Auch andere Stadträte verteidigten sich gegen den Vorwurf der Verantwortungslosigkeit. Bei Fragen nach Verantwortung stelle sich immer auch die Frage: „Verantwortung gegenüber wem“, sagte Christopher Probst (Mannheimer Liste):
Mannheim tut bereits sehr viel für die Region, nicht nur was die Energieversorgung angeht. Windkraftanlagen im Käfertaler Wald sind völliger Unsinn. Es gibt in der Region andere Flächen, die viel besser geeignet wären. Aber wir sollen jetzt aus Solidarität Windräder in eines der wichtigsten Naherholungsgebiete bauen, damit andere weiter schön im Grünen wohnen können?
Herr Eisenhauer hatte in seiner Stellungnahme angeführt, dass es gar nicht sicher sei, ob wirklich Windräder gebaut werden würden, nur weil das rechtlich grundsätzlich zulässig wäre. Der Standort sei wenig effizient, außerdem handle es sich bei den Flächen nicht um private Grundstücke, sondern städtische.

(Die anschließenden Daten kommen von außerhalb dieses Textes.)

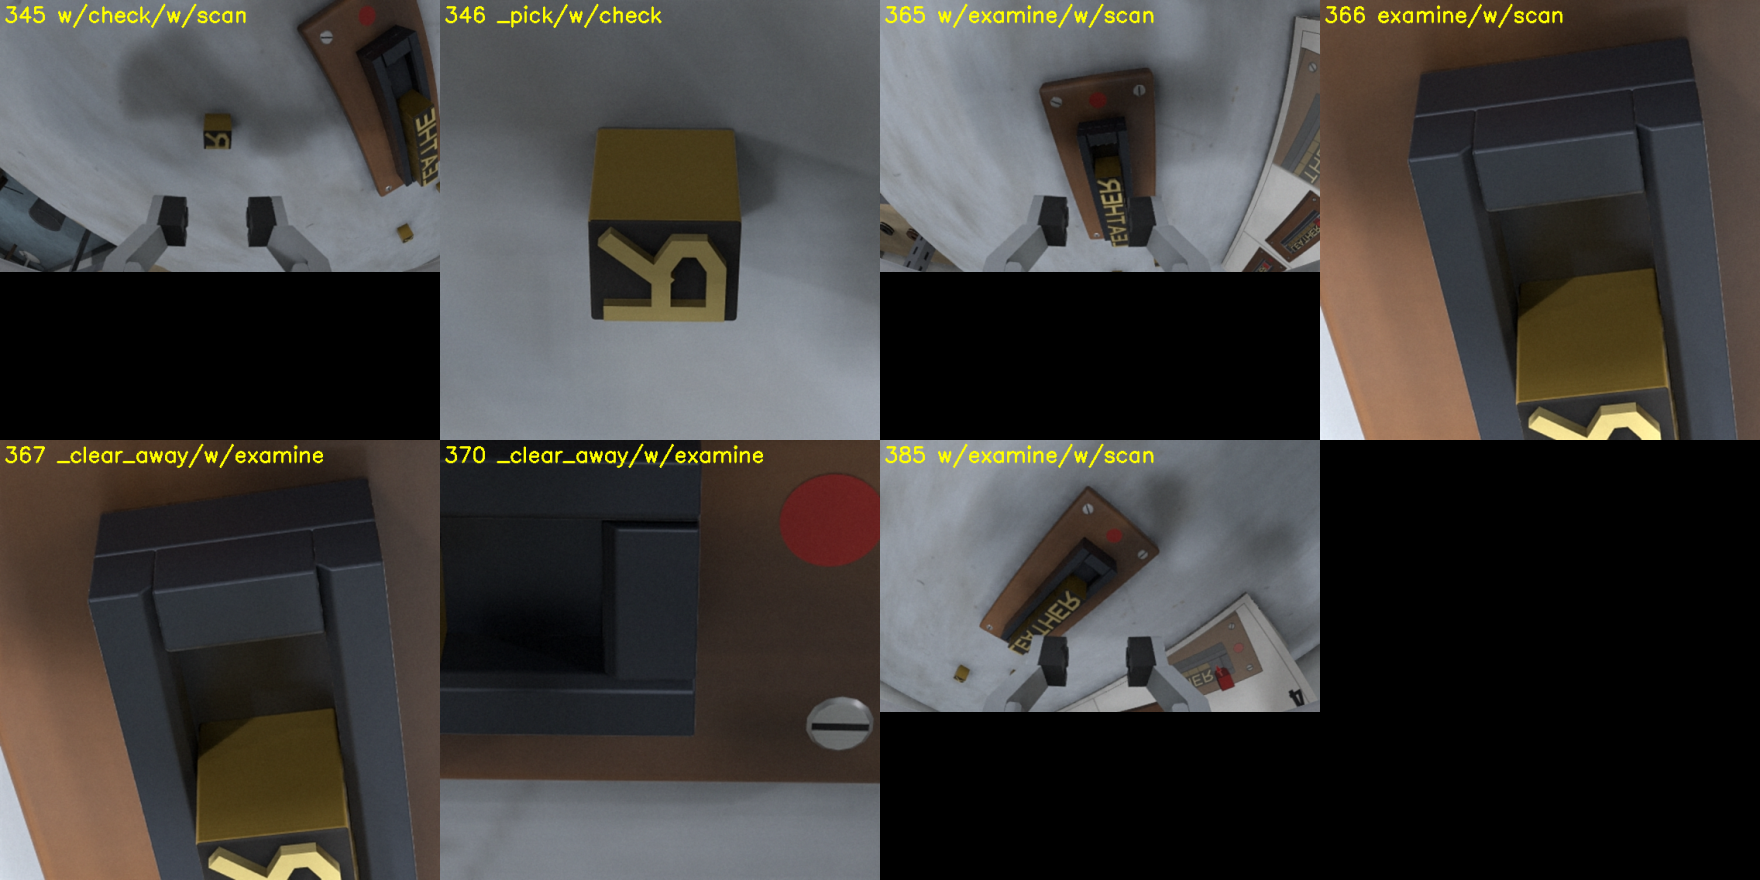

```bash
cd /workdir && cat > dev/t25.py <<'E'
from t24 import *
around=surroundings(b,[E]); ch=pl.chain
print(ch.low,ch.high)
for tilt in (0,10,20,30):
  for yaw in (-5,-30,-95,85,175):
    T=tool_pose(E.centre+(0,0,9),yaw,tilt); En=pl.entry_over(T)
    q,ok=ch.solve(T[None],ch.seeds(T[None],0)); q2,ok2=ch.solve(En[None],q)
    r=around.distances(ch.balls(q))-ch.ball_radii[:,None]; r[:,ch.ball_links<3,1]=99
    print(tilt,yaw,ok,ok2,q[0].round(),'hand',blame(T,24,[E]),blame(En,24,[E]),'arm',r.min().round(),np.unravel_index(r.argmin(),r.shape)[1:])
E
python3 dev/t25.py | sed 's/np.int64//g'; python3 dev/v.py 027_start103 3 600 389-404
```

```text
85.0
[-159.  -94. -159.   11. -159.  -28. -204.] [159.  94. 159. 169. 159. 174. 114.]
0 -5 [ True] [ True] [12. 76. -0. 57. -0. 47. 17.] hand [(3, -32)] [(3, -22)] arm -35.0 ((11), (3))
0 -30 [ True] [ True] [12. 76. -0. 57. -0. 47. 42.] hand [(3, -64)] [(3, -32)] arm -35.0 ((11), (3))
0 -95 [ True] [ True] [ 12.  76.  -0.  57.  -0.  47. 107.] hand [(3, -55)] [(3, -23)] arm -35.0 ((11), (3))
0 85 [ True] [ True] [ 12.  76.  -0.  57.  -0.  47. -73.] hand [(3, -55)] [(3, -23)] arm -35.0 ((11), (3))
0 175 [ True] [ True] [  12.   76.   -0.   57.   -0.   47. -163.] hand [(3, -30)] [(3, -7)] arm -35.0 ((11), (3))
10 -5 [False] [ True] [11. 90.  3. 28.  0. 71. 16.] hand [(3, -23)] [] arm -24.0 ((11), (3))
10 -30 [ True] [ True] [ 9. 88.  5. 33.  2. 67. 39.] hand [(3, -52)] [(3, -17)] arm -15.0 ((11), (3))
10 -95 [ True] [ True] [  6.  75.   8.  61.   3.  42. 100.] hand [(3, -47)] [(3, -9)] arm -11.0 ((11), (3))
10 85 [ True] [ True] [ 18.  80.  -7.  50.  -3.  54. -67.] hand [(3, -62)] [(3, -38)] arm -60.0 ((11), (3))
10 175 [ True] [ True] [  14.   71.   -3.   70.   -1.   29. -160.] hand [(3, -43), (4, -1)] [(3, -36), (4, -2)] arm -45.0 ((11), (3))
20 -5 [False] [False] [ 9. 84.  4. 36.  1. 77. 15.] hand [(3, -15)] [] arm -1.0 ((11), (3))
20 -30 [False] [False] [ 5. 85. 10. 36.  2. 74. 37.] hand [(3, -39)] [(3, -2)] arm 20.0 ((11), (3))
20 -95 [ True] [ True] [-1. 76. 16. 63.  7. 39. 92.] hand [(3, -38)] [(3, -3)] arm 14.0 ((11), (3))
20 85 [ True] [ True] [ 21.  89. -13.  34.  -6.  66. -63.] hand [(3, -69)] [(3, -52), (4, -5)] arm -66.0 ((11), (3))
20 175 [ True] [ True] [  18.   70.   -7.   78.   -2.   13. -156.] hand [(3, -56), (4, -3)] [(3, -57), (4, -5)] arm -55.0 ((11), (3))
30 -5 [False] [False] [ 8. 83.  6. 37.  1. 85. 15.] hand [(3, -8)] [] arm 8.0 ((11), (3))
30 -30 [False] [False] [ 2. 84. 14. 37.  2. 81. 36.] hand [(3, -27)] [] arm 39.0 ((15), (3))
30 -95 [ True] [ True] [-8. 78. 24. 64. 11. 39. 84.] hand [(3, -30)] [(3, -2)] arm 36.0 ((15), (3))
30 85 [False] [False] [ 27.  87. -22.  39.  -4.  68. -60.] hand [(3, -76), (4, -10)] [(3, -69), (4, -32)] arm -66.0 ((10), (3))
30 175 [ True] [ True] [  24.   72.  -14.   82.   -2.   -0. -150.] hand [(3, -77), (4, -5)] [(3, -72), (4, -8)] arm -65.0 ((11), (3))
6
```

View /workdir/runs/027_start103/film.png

Man könnte also wahrscheinlich weitere Vorgaben treffen, um den Bau zu verhindern. Darauf nahm Rebekka Schmitt-Illert Bezug:
Es ist genauso eine Verhinderungsplanung, wenn wir als Region nur unwirtschaftliche Flächen ausweisen und gleichzeitig besser geeignete zurückhalten. Kann man da noch von Solidarität und Gesamtverantwortung sprechen?
Letztendlich kam es nicht zu einer Abstimmung – Stadtrat Eisenhauer beantragte die Hebung in den Gemeinderat, wo nun erneut diskutiert und beraten werden soll. Im Ausschuss für Umwelt und Technik zeichnete sich zuvor ab, dass bei Gegenstimmen von CDU, Mannheimer Liste, ALFA und FDP keine Mehrheit für den Vorschlag der Verwaltung zustande kommen würde und das Gremium somit ein negatives Votum ausgesprochen hätte.
Absurde Lage
Insgesamt ist das komplexe Thema Windkraft nur sehr schwierig zu vermitteln – die Rechtslage bringt (nicht nur) die Stadt Mannheim in ein Dilemma. Denn nach sorgfältiger Prüfung der Verwaltung ist der offenbar ziemlich eindeutige Befund, dass Windkraftanlagen eigentlich nirgendwo in Mannheim wirklich Sinn machen. Nun trifft es womöglich ein Naherholungsgebiet. Umweltschutz und Klimaschutz stehen sich diametral gegenüber – da soll noch einer verstehen.
Anderen Gemeinden und Kommunen geht es ähnlich. Dennoch sind sie dazu verpflichtet, Flächen auszuweisen oder eine völlig unkontrollierbare Bebauung in Kauf nehmen müssen. Stadtrat Volker Beisel kommentierte in der Sitzung, dass an der Energiewende kein Weg vorbeiführe und alle Akteure Verantwortung übernehmen müssten – deshalb solle man aber nicht ohne Sinn und Verstand überall Windkraftanlagen bauen und selbst dort, wo es sich nicht lohne.
Aus Sicht der Redaktion gleicht das Prozedere einer Farce: Entweder weist Mannheim gar keine Flächen aus und leistet somit keinen Beitrag zur Energiewende. Oder Mannheim weist notgedrungen Flächen aus, auf denen sich Windkraft nicht lohnt und setzt alles daran, dass diese Flächen nicht bebaut werden – und leistet somit ebenfalls keinen wirklichen Beitrag zur Energiewende. Der Stadt kann man aber kaum einen Vorwurf machen: Denn offenbar gibt es ganz einfach keine geeigneten Flächen in Mannheim.